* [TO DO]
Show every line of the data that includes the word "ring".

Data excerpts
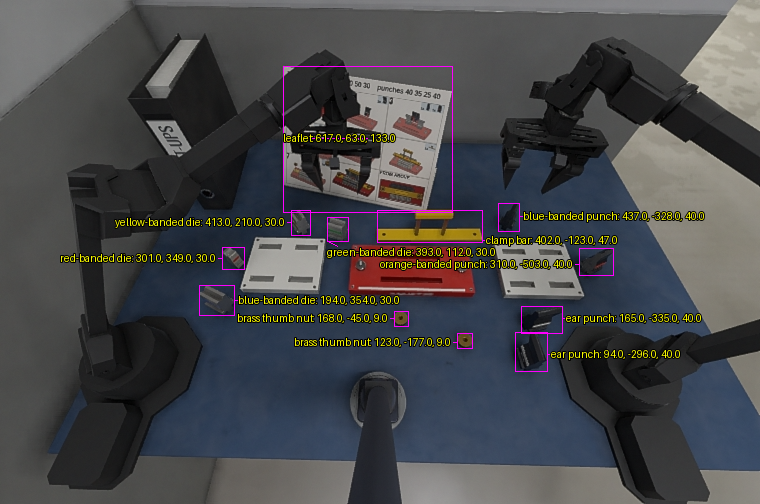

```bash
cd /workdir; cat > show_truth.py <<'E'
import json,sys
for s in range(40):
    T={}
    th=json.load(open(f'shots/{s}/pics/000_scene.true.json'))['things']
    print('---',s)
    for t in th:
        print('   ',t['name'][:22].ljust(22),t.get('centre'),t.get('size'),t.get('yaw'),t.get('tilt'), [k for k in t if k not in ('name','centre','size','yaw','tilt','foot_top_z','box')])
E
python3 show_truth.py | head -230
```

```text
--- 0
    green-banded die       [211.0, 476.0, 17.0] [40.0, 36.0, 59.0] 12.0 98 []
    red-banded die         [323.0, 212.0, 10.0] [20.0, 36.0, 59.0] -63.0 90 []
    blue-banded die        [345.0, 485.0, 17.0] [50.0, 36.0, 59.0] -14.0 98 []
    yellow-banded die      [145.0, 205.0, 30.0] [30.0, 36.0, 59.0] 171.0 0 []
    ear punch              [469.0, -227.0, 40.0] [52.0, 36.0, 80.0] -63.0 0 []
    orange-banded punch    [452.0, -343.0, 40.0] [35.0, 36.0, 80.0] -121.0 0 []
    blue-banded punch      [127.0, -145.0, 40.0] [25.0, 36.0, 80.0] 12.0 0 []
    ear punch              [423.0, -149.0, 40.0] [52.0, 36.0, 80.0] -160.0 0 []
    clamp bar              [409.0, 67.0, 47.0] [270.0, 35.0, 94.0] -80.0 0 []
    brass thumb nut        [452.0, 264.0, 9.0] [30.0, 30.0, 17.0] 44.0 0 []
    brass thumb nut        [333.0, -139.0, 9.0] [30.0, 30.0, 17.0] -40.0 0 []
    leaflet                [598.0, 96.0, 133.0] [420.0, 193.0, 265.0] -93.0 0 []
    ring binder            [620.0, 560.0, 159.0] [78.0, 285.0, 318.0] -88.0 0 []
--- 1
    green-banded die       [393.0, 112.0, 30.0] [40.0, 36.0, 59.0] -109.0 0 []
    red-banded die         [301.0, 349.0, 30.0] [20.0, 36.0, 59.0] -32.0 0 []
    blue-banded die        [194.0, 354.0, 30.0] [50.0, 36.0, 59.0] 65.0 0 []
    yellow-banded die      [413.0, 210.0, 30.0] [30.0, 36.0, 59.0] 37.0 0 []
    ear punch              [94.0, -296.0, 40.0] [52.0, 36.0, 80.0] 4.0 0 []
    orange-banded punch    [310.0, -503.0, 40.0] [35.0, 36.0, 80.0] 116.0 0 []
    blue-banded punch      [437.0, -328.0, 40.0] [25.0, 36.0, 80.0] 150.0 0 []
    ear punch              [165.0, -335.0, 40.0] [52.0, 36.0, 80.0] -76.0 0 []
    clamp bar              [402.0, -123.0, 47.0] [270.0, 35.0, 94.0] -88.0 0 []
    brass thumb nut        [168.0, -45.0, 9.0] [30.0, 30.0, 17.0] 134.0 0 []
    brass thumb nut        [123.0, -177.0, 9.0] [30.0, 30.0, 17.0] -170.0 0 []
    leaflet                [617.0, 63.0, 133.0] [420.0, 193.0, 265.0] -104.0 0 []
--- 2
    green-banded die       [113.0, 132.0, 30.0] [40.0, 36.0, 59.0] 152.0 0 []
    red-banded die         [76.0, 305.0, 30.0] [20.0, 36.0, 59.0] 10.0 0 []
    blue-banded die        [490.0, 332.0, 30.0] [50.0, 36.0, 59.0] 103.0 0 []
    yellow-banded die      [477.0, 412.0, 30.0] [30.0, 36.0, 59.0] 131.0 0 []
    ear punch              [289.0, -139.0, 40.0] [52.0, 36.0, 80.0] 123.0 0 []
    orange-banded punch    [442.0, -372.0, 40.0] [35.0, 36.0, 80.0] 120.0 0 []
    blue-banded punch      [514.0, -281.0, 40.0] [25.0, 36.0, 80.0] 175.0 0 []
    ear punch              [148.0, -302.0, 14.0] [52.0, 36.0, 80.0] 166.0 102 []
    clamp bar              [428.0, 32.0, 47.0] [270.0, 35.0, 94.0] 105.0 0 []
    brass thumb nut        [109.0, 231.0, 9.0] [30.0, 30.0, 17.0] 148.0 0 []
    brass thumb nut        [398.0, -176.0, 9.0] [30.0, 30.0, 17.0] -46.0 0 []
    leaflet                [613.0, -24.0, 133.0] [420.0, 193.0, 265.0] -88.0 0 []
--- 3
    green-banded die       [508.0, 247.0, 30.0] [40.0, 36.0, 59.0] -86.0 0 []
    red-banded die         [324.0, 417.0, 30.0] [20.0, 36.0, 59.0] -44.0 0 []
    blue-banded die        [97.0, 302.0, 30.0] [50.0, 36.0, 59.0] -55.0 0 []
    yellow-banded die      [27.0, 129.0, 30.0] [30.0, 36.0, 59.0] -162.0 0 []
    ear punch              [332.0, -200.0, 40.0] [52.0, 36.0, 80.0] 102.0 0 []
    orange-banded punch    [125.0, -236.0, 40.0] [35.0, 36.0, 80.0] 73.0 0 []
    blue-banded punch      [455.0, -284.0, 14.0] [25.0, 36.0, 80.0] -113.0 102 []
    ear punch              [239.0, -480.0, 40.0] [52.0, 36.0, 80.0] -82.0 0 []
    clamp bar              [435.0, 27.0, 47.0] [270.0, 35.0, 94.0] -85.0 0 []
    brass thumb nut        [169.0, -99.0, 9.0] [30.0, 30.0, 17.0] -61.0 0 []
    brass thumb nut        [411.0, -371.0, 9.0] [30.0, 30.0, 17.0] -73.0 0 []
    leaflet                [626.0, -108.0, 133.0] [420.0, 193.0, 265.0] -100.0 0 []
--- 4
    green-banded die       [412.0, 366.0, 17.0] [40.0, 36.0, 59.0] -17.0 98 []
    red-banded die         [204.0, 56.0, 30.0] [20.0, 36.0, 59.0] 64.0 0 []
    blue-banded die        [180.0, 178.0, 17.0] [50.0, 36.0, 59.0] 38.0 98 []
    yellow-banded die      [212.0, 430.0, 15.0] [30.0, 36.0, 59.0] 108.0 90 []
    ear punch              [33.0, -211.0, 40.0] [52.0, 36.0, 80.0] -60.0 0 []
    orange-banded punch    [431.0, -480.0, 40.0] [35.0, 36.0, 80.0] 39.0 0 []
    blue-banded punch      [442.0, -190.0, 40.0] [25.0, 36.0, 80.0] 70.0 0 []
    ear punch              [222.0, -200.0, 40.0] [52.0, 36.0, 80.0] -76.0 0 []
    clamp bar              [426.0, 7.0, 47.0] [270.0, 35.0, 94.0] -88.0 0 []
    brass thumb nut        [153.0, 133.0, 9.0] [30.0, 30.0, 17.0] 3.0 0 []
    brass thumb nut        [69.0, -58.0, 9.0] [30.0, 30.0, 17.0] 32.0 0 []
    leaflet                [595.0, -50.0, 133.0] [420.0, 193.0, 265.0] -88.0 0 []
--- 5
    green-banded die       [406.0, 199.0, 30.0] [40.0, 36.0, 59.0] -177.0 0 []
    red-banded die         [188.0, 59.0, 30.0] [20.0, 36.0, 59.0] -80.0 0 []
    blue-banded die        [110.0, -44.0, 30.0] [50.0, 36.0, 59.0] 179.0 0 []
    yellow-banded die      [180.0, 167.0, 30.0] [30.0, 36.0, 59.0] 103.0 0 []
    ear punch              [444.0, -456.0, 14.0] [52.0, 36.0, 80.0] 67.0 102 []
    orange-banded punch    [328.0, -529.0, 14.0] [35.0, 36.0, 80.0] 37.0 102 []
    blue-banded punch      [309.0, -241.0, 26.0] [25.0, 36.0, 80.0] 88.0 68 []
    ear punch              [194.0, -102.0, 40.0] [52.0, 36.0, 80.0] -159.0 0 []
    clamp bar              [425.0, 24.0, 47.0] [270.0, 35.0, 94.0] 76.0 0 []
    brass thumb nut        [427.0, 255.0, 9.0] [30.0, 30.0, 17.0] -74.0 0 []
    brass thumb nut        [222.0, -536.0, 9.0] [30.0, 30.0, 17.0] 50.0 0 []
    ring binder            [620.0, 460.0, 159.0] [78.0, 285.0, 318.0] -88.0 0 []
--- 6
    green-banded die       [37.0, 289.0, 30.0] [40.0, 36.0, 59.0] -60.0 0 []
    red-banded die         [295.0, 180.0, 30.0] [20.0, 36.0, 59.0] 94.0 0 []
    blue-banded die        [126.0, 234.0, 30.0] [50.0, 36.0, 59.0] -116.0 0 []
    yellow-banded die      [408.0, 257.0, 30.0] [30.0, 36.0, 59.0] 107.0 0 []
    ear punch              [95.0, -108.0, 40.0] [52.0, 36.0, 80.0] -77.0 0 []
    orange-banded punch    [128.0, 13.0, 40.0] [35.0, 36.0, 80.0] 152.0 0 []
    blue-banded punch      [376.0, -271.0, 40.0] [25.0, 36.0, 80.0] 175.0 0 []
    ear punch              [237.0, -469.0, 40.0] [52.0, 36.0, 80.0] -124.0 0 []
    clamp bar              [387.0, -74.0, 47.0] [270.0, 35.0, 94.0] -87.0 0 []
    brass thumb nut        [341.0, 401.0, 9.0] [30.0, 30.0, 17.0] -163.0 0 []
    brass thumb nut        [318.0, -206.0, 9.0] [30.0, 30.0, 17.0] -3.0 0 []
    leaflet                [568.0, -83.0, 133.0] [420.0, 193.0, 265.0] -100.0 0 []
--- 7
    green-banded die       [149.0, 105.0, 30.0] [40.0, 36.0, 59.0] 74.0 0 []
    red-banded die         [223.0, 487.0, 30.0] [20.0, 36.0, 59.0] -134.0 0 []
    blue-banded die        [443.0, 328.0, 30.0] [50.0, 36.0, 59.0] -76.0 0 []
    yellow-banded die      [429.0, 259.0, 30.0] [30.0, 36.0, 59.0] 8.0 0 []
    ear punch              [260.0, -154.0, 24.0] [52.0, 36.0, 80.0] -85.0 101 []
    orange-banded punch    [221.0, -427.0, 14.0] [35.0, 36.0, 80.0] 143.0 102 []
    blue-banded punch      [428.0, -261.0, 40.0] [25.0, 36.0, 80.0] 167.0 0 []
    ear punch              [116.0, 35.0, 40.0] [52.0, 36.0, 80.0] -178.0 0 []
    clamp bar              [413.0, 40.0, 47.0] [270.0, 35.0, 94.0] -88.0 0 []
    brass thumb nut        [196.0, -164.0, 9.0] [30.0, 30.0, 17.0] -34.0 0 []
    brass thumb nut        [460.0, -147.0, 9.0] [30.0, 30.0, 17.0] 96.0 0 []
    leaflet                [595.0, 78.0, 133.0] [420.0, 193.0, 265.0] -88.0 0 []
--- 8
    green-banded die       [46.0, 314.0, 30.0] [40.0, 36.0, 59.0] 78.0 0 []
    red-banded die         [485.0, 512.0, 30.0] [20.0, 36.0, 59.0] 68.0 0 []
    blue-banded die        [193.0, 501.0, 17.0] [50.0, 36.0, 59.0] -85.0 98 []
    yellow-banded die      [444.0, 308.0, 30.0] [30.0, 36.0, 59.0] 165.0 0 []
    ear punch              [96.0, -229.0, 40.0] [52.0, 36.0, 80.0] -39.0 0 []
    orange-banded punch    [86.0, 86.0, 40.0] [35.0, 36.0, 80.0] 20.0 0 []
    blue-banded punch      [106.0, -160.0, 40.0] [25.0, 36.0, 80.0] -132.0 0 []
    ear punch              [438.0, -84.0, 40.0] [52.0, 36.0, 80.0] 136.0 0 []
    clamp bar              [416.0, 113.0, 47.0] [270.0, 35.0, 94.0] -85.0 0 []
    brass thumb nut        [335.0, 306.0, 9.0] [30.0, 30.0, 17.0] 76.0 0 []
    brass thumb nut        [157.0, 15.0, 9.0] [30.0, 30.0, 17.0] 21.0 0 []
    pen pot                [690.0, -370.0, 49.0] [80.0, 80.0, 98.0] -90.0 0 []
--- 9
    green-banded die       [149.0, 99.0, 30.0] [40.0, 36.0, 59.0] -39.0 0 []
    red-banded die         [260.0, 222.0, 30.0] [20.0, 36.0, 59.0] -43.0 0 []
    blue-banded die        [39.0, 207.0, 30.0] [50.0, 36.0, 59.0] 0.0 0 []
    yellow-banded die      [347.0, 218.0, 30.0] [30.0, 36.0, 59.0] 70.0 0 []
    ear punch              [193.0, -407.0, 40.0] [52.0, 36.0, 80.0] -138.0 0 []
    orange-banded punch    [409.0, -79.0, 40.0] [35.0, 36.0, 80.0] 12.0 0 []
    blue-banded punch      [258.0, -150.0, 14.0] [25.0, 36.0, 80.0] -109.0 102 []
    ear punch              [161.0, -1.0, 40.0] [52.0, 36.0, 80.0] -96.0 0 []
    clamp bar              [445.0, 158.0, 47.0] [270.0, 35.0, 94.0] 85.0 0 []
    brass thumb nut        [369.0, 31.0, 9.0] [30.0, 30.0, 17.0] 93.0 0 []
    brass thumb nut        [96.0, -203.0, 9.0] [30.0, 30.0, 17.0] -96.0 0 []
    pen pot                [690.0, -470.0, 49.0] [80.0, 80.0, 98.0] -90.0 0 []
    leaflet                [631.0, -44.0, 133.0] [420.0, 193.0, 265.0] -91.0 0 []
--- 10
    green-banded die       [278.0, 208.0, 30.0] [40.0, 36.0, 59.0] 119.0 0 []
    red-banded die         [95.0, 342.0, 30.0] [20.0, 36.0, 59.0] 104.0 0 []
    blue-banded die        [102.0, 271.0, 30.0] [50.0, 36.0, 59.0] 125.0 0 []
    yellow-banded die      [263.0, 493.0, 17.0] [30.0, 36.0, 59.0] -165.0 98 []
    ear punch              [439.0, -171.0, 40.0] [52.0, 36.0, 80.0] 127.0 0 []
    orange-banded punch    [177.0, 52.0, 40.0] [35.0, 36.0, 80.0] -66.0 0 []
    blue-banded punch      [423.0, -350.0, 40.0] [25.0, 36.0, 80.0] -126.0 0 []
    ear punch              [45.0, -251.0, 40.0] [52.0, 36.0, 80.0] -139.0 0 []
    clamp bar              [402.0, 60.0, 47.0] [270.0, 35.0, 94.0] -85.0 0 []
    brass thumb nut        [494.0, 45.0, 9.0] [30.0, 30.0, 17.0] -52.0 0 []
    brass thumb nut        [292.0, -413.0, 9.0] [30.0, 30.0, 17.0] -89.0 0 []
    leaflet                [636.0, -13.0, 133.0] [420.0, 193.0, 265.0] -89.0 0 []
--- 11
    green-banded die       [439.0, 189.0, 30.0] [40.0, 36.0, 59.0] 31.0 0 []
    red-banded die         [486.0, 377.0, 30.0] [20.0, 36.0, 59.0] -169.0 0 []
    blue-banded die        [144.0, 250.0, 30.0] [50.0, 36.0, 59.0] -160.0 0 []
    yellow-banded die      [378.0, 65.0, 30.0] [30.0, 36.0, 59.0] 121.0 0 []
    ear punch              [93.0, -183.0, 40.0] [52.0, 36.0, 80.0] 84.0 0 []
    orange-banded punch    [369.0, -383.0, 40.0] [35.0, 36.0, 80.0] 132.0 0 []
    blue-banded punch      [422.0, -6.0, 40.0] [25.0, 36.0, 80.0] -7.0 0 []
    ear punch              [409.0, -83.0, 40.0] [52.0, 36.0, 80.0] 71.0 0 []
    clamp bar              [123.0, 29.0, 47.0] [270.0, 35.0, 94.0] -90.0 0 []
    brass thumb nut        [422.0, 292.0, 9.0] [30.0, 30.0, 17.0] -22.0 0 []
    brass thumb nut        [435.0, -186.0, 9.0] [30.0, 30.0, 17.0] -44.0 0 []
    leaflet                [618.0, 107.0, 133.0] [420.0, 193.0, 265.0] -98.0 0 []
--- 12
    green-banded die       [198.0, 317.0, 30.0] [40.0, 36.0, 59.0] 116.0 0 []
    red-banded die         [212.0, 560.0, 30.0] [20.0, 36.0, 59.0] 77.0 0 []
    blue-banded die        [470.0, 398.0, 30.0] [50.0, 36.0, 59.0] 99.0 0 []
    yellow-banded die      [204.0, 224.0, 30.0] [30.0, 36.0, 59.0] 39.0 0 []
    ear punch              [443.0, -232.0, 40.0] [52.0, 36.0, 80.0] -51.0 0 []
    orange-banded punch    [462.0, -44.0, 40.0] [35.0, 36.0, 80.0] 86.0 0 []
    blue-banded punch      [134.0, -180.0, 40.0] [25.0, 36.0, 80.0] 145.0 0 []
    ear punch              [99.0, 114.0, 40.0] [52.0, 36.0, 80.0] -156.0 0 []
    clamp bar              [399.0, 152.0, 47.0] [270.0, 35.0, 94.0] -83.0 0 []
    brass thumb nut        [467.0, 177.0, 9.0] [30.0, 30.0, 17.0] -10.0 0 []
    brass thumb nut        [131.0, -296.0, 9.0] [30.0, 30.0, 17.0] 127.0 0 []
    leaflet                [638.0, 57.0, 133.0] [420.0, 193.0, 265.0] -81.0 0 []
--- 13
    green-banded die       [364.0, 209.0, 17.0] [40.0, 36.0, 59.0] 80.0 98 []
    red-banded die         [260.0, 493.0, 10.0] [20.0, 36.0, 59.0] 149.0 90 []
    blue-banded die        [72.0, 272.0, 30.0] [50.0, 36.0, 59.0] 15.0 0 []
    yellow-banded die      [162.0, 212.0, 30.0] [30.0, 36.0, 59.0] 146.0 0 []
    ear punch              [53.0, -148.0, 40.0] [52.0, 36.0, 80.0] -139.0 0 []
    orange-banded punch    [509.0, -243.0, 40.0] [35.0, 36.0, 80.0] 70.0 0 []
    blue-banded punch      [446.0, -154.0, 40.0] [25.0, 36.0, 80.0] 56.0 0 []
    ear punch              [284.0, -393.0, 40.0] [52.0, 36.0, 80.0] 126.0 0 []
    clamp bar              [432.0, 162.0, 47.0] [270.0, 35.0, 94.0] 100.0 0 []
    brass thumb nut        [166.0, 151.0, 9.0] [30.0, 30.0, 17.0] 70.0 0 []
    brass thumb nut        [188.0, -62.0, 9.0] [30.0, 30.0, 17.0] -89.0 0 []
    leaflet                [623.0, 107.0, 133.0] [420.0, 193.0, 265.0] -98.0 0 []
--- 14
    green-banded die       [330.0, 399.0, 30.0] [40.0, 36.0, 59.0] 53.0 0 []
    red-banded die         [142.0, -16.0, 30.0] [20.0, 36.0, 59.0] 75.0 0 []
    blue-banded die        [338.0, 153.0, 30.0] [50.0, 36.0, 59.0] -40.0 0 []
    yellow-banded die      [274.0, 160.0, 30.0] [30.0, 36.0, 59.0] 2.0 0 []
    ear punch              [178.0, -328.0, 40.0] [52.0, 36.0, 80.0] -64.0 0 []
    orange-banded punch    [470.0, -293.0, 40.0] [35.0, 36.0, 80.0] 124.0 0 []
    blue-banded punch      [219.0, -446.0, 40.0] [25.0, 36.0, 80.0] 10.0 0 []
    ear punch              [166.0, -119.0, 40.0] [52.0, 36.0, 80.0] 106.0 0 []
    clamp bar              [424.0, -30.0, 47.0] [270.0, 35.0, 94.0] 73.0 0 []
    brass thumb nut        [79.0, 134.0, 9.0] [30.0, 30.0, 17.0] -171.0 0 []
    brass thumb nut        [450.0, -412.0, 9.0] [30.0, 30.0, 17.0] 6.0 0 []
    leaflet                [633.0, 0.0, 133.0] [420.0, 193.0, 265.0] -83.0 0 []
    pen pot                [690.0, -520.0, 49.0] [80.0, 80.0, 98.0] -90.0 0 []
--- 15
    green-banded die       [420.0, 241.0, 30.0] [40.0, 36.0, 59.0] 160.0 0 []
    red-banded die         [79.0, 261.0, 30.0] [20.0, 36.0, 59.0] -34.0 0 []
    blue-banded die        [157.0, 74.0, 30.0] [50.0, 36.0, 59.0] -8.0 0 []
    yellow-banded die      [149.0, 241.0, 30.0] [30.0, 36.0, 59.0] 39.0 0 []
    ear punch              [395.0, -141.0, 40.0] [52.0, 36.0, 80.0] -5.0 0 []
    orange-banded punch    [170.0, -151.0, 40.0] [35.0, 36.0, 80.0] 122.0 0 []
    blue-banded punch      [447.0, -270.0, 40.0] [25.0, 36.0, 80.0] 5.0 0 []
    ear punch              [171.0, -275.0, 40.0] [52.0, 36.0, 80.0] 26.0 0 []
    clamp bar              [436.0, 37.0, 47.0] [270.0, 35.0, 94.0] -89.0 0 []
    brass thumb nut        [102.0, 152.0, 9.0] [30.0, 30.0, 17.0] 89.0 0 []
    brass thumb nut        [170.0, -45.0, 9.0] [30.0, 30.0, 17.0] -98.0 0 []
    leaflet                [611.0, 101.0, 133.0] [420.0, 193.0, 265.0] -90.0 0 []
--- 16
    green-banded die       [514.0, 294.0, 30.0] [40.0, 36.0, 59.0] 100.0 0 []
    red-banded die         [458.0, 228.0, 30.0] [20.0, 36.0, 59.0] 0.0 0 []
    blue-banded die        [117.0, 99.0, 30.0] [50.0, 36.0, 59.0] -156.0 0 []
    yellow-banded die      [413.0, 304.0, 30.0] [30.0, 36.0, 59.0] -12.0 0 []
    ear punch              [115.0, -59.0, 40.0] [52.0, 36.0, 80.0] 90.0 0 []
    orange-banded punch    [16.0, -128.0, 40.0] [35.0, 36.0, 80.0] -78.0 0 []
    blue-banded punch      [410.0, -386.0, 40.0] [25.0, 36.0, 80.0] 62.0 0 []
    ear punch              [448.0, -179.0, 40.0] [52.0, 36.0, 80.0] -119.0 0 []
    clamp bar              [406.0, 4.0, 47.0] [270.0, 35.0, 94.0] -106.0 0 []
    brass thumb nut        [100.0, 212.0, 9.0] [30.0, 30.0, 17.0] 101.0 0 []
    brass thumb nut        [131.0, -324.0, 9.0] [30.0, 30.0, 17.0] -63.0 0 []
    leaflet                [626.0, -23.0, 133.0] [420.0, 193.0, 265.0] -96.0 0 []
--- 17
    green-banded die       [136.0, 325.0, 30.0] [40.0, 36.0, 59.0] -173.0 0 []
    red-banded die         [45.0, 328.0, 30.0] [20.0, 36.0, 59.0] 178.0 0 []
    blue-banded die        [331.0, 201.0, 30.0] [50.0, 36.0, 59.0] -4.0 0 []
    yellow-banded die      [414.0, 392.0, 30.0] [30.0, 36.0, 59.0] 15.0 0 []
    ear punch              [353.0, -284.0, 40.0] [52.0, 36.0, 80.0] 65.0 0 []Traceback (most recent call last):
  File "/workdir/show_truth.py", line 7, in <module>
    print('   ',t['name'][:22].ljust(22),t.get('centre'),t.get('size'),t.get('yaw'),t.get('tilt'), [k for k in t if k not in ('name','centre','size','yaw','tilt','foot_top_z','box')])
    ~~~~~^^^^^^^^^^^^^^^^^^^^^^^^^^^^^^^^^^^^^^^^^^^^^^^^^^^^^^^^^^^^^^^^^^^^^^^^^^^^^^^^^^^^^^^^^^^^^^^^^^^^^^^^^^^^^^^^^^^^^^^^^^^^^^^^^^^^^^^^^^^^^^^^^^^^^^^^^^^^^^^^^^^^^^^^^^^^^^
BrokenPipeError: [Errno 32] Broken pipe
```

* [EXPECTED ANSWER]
    ring binder            [620.0, 560.0, 159.0] [78.0, 285.0, 318.0] -88.0 0 []
    ring binder            [620.0, 460.0, 159.0] [78.0, 285.0, 318.0] -88.0 0 []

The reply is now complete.